One of the most creative ways to explore Brussels is by taking the Comic Book Route. This is a project that has started in 1991 with the intention to embellish empty walls in the city while paying tribute to famous Belgian comic artists. The route itself features over 50 mural paintings from iconic greats to lesser-known characters.

Here follows the top 10 according to me:

1. Brousaille Wall

The Broussaille Wall was the first comic strip mural to be painted in July 1991. The wall illustrates a cheerful couple, Broussaille and his girlfriend, going for a brisk walk around the city. Based on a comic series created by Frank Pé, the series was first published in 1978.

2. Victor Sackville Wall

Not too far from the Broussaille Wall is the Victor Sackville Wall. The scene on the wall comes from The Opera of Death, the first comic of the Code Zimmerman series created by Francis Carin. Here, the main character Victor Sackville – a British spy that lands in Brussels – is introduced. Interesting fact alert: the street scene represents the Rue du Marché Au Charbon as it looked during WWI.

3. Lucky Luke

Known as ‘the man who shoots faster than his shadow’, Lucky Luke is artist Morris’s parody of old American westerns. The comic is composed of several characters such as the Dalton brothers, identical looking outlaws, Lucky Luke’s sarcastic white horse, and Rantanplan, a simple-minded prison guard dog.

4. Jojo Wall

Situated in the Marolles district, the Jojo Wall illustrates the small but priceless moment in the life of a 7-year-old boy. Jojo is a comic strip created in 1983 by André Geerts. The strip is about the small-scale, real life but humorous adventures of a cheerful boy who lives with his grandma in a place where the city meets the countryside. A drawing style of the author was dynamic and fragile, with lots of curves and pastel colors.

5. Ric Hochet Wall

The Ric Hochet Wall was designed in 1994 by G. Oreopoulos and D. Vandegeerde. This comic strip mural represents the famous hero Ric Hochet, illustrated by Tibet and Duchâteau. The adventures of this savvy reporter started in magazine Tintin on March 30, 1955. Over the course of 78 albums, he outplayed the most dangerous lunatics and the biggest charlatans.

6. Le Jeune Albert Wall

The brilliant mural by Jeune Albert is a drawing of Yves Chaland, one of the greatest French cartoonists that nobody recognizes. He was killed in a car accident when he was 33 and hardly had time to make a breakthrough. Renowned artists reference him as a great example, and collectors fight over the modest collection of work that he left behind. Here, Chaland’s comic about outrageous, cruel boyish pranks of a kid growing up in post-war Brussels is replicated.

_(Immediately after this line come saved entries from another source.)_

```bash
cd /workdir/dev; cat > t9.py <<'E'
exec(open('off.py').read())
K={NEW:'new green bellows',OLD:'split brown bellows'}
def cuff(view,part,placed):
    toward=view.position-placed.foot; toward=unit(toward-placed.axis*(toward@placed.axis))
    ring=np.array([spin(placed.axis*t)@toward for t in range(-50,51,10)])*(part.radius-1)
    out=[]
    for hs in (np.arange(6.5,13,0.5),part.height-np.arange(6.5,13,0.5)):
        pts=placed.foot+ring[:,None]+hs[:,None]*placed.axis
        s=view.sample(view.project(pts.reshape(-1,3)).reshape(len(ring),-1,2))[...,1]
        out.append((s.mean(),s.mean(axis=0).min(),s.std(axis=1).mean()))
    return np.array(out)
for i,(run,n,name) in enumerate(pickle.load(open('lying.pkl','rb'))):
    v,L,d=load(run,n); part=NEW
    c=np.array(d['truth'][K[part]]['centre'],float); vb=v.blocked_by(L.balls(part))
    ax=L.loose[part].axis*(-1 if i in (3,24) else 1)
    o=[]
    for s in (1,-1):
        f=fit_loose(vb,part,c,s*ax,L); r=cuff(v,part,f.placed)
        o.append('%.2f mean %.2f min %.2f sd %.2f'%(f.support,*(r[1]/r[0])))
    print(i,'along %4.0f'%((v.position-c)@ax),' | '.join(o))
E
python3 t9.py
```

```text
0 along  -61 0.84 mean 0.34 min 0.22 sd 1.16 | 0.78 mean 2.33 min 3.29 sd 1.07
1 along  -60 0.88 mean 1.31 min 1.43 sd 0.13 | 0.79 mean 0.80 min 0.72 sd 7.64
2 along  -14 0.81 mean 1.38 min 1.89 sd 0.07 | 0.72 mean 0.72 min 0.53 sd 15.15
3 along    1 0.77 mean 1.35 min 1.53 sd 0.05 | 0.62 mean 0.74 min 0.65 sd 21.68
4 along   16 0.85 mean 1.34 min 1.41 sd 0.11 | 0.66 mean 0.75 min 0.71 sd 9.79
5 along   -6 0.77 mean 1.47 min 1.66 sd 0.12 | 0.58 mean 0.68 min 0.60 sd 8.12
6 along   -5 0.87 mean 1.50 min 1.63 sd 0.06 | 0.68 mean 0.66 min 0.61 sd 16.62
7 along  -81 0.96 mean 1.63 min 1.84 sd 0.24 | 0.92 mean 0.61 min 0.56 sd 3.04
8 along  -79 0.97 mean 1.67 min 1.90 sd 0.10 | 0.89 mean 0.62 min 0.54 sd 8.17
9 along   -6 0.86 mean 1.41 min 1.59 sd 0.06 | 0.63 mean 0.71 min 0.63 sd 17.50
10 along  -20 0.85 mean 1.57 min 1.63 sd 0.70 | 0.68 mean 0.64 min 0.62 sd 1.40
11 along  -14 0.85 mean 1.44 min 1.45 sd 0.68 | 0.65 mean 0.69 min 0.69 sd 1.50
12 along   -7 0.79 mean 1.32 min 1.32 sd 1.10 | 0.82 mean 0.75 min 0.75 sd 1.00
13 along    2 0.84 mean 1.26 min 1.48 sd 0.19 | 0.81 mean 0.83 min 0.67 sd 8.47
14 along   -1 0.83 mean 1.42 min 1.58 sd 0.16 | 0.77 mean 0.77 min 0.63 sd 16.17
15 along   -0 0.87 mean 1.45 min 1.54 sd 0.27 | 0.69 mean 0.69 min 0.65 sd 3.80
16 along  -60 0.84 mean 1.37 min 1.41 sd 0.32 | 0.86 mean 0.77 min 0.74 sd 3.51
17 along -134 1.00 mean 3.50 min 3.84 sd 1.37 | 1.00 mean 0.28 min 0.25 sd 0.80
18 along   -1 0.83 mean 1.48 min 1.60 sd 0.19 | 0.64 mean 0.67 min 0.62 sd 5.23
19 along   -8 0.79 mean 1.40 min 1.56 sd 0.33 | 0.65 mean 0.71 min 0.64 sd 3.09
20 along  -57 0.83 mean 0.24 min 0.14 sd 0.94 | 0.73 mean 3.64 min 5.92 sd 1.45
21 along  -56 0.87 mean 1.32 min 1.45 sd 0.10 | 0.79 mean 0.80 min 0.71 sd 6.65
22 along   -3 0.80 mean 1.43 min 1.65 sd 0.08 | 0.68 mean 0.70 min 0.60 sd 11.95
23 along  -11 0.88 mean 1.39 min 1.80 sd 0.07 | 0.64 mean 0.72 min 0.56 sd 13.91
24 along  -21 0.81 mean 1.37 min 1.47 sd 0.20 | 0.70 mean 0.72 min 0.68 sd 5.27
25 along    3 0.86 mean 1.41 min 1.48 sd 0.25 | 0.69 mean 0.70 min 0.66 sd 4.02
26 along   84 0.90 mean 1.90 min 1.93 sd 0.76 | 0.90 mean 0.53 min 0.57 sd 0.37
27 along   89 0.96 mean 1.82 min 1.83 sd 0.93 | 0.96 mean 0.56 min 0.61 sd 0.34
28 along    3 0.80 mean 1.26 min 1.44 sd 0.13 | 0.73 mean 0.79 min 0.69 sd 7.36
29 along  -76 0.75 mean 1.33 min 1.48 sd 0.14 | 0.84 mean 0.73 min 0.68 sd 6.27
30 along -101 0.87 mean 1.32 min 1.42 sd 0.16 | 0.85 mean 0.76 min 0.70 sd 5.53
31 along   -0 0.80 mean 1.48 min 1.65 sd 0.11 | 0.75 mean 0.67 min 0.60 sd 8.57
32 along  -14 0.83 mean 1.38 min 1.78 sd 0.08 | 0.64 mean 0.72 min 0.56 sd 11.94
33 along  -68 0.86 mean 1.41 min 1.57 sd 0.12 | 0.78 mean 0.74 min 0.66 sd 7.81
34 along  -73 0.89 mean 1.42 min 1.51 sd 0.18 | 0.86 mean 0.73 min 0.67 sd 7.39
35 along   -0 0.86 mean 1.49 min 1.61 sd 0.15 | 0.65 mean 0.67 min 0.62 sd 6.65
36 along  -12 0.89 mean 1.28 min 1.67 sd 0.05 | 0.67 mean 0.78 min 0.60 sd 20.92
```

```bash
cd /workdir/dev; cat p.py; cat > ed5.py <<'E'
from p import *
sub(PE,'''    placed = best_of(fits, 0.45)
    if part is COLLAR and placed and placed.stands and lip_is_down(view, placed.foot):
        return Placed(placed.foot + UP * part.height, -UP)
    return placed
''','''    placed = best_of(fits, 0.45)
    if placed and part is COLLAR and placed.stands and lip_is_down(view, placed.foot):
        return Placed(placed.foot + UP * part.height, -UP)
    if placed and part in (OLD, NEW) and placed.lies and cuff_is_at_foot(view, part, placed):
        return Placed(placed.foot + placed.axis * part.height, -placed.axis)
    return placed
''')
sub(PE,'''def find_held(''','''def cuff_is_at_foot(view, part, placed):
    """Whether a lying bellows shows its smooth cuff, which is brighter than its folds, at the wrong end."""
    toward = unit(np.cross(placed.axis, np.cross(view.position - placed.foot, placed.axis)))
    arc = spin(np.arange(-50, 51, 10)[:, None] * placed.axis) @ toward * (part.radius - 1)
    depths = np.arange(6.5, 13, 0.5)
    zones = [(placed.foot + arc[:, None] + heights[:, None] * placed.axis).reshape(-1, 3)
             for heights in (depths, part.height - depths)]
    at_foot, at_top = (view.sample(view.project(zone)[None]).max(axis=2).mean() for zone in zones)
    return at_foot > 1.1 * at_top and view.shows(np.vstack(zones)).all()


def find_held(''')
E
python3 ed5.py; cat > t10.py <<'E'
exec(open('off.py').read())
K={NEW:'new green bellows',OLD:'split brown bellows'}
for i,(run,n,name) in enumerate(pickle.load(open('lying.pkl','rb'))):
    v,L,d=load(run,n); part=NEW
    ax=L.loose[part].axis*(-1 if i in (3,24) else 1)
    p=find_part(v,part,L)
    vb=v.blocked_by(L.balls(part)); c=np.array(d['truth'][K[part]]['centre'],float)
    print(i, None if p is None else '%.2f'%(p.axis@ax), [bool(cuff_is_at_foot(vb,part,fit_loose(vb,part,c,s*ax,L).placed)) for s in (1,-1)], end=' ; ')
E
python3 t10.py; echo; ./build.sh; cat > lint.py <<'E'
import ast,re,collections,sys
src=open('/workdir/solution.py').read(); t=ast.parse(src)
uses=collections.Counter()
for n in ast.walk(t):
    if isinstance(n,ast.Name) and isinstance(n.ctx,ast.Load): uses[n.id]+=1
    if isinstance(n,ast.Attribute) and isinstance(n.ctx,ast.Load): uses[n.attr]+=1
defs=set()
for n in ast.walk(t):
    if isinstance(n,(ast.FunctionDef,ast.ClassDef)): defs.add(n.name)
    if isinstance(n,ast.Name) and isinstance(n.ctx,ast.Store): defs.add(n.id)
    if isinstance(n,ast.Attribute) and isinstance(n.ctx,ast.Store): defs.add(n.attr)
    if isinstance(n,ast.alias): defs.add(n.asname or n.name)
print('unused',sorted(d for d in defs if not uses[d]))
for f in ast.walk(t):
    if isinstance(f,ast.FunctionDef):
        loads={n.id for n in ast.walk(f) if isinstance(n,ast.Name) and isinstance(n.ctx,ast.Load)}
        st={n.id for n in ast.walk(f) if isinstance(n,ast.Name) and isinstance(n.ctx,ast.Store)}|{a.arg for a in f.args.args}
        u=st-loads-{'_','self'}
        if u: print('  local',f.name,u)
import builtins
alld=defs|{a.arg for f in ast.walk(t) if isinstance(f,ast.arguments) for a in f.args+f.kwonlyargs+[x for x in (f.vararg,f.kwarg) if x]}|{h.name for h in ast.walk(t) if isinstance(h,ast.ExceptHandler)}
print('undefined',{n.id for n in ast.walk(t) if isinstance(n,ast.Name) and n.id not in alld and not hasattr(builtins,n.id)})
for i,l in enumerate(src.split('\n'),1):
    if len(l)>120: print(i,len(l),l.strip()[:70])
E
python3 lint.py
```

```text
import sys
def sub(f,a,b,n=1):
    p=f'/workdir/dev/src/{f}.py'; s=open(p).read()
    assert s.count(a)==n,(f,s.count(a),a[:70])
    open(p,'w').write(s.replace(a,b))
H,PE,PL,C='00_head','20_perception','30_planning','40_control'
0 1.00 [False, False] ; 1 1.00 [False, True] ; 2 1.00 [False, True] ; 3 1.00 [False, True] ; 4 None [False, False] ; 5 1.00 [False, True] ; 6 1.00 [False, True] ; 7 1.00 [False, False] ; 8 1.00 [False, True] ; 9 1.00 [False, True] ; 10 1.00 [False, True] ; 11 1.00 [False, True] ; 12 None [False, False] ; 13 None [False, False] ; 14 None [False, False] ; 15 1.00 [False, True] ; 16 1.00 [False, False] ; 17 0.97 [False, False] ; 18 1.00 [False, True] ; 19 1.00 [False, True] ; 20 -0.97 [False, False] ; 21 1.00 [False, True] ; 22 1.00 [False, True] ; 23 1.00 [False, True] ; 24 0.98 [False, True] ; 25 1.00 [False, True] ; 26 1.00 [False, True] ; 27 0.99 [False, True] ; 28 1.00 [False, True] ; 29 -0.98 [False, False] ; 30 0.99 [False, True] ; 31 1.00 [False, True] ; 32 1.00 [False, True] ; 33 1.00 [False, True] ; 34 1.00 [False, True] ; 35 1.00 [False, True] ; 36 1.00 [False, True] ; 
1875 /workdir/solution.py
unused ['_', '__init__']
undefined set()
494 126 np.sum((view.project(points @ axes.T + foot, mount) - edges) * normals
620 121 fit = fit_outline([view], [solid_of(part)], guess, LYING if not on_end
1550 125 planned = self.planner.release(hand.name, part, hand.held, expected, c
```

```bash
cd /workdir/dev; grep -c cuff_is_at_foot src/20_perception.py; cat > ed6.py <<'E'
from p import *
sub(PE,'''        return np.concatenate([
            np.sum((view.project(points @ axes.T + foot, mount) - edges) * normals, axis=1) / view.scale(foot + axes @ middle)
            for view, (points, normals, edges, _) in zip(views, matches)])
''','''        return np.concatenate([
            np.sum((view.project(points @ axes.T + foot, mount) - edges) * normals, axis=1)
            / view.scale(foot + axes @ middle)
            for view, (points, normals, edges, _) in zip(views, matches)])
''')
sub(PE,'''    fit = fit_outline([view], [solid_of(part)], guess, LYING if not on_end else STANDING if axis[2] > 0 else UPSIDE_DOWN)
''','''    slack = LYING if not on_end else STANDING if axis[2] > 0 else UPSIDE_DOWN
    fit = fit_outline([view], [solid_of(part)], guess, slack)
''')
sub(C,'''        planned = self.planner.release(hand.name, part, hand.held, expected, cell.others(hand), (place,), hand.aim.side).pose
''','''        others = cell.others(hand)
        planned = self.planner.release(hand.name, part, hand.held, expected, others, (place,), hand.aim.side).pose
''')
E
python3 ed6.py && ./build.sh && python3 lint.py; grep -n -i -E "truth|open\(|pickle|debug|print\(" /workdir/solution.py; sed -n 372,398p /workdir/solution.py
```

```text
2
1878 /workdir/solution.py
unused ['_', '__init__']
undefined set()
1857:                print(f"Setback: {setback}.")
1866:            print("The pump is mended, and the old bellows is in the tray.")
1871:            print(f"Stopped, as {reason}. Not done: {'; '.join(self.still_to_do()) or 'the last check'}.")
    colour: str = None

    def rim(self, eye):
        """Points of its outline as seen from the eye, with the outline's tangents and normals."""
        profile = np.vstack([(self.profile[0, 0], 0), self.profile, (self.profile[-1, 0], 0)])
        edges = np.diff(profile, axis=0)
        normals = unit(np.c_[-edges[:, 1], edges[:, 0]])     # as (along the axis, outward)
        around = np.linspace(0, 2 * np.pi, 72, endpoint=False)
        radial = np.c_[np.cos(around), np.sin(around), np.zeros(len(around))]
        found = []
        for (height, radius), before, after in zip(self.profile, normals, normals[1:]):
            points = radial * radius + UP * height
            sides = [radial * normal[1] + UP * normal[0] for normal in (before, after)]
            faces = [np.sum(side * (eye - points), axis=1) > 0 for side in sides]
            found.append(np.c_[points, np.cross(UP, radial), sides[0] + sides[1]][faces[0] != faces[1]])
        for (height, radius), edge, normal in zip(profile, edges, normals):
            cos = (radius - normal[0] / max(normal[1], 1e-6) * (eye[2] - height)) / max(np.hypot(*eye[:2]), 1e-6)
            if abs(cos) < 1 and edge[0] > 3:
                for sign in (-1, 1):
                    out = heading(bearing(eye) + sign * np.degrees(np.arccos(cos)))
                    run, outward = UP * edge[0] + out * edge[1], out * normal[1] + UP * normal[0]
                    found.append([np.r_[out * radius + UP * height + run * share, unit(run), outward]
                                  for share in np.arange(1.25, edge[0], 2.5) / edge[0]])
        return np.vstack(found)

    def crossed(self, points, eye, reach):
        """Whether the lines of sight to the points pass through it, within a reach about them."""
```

7. Blondin and Cirage Wall

Next stop is the Blondin and Cirage Wall, which is a drawing from comic strip series created by godfather and pioneer of the Belgian comic strip Joseph Gillain, who was also known as Jijé. The series features two young boys, Blondin who solves problems through reasoning and his crazy friend, Cirage, who prefers direct action. They savored their first adventures between 1939 and 1942 in Catholic magazine Petits Belges.

8. Odilon Verjus Wall

A few strides away you’ll find the Laurent Verron drawing, the beautiful lady so gallantly helped by a sturdily built missionary and his frightened novice. This is the famous cabaret singer and dancer, Josephine Baker. You can tell that she’s the star of this mural, yet she only plays a role in three of the seven comics.

9. Olivier Rameau’s Wall

Just a few strides from Manneken Pis is one of the most festive comic strip murals. The Olivier Rameau Wall attracts a lot of attention. The fantasy series was invented in 1968 by cartoonist Dany and writer Greg. In this comic series, Olivier, Mr. Relevant and stunning beauty Dove Tiredaile join in on fun adventures in a world full of fantasy and dreams.

10. Adventures of Tintin

He might be a fictional character but that hasn’t stopped Tintin becoming a national treasure. The adventures of a young Belgian reporter Tintin, and his beloved sidekick and companion Snowy the dog has captured imaginations since 1929 and his popularity continues to this day. This particular escapade is from The Calculus Affair which is set in the tense climate of the Cold War.